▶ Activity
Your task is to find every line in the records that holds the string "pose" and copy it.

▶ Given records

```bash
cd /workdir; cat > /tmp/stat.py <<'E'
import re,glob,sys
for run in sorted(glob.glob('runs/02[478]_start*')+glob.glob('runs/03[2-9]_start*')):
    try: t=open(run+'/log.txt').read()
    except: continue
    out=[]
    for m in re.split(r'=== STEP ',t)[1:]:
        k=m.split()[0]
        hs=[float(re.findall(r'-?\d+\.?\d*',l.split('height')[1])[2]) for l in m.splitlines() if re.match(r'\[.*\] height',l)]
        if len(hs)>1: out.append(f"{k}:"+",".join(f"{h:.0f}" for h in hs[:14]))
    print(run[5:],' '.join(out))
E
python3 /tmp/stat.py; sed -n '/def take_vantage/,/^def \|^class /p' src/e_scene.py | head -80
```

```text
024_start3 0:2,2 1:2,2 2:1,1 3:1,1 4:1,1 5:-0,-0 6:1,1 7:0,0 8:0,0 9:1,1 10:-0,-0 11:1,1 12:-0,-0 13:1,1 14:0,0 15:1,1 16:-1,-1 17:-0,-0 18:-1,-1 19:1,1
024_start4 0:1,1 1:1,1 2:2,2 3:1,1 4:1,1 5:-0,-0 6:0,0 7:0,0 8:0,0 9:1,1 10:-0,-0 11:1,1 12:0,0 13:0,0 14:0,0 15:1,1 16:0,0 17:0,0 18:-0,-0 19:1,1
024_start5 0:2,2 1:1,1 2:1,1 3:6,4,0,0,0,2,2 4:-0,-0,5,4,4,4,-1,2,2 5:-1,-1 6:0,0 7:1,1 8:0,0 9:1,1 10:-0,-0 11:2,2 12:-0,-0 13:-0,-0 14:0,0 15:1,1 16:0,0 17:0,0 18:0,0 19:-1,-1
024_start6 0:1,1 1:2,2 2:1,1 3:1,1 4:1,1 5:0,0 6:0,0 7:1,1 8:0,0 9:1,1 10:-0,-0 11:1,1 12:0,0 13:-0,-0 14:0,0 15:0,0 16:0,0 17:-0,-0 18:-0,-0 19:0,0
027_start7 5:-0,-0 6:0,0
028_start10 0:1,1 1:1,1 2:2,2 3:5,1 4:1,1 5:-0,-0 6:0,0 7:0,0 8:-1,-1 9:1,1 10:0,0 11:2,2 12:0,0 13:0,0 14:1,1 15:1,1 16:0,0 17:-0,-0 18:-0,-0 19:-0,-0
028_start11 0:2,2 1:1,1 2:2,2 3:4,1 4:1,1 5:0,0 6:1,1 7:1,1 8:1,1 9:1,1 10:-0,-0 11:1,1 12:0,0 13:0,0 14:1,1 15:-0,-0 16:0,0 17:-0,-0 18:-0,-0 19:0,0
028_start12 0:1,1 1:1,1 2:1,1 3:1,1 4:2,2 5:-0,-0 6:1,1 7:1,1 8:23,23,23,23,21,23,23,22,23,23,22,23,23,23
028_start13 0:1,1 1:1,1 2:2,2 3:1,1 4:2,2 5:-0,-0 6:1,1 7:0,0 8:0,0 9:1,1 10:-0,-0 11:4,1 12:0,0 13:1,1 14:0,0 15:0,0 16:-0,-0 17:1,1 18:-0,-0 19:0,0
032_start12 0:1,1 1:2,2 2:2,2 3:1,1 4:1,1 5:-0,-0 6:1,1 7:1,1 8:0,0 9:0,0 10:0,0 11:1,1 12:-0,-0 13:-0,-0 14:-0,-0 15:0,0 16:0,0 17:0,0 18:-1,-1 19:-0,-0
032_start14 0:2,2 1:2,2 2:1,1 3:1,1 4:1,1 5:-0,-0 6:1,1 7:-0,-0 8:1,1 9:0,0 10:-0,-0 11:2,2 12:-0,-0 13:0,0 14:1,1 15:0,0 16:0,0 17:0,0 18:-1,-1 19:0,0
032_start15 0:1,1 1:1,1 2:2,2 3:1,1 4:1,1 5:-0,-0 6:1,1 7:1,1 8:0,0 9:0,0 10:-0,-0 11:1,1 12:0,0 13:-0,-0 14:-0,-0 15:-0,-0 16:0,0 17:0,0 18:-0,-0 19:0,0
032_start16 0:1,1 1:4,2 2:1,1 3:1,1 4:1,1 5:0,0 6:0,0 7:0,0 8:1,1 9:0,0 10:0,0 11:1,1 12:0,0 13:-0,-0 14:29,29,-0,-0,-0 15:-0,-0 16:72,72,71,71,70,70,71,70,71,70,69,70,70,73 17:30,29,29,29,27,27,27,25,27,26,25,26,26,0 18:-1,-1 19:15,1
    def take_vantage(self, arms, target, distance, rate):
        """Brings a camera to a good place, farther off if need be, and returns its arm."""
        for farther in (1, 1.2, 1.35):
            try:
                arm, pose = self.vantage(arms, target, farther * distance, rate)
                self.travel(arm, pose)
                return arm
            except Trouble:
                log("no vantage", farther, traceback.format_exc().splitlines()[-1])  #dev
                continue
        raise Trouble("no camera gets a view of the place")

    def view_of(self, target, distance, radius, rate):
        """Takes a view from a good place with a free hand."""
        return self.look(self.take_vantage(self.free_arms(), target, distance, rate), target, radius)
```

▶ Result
                arm, pose = self.vantage(arms, target, farther * distance, rate)
                self.travel(arm, pose)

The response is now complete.